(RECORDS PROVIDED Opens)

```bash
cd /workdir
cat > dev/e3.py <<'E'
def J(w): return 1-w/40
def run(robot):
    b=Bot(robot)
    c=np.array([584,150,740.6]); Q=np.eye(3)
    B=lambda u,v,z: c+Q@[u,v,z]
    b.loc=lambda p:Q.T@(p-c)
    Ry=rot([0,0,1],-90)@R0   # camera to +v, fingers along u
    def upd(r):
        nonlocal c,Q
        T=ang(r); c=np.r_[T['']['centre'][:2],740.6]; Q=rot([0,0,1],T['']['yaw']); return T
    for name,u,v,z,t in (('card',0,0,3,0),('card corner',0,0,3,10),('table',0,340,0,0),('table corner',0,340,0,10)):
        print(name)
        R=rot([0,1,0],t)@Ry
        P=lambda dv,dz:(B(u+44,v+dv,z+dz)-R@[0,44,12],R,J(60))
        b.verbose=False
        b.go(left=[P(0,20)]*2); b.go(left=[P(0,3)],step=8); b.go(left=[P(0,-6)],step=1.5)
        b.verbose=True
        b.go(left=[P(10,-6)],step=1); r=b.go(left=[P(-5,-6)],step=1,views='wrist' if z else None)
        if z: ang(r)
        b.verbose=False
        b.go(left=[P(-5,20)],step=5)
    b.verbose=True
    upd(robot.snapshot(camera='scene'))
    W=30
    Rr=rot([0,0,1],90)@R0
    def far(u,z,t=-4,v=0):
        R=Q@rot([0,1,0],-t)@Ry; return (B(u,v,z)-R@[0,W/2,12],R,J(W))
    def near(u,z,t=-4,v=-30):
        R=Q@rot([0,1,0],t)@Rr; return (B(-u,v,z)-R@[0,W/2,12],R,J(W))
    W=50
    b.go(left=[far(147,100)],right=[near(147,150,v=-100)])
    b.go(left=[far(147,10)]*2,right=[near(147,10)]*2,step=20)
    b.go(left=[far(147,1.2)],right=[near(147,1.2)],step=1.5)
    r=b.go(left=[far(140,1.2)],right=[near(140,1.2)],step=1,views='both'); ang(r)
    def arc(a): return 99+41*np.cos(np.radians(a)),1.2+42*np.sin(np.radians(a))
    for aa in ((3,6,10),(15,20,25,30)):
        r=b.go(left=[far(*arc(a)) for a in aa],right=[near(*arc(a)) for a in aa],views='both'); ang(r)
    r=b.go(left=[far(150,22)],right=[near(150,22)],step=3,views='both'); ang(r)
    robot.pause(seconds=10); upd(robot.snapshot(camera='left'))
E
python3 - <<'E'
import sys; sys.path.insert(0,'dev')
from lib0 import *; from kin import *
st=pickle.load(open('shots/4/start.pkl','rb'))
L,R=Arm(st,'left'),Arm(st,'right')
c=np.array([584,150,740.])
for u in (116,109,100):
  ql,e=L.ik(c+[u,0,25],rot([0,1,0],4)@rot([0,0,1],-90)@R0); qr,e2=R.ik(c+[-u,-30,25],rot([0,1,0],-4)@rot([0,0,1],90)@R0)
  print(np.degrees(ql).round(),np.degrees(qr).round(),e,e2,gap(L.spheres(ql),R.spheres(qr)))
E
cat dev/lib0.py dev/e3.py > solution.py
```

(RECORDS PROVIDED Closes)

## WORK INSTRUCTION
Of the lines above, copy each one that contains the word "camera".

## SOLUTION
    Ry=rot([0,0,1],-90)@R0   # camera to +v, fingers along u
    upd(robot.snapshot(camera='scene'))
    robot.pause(seconds=10); upd(robot.snapshot(camera='left'))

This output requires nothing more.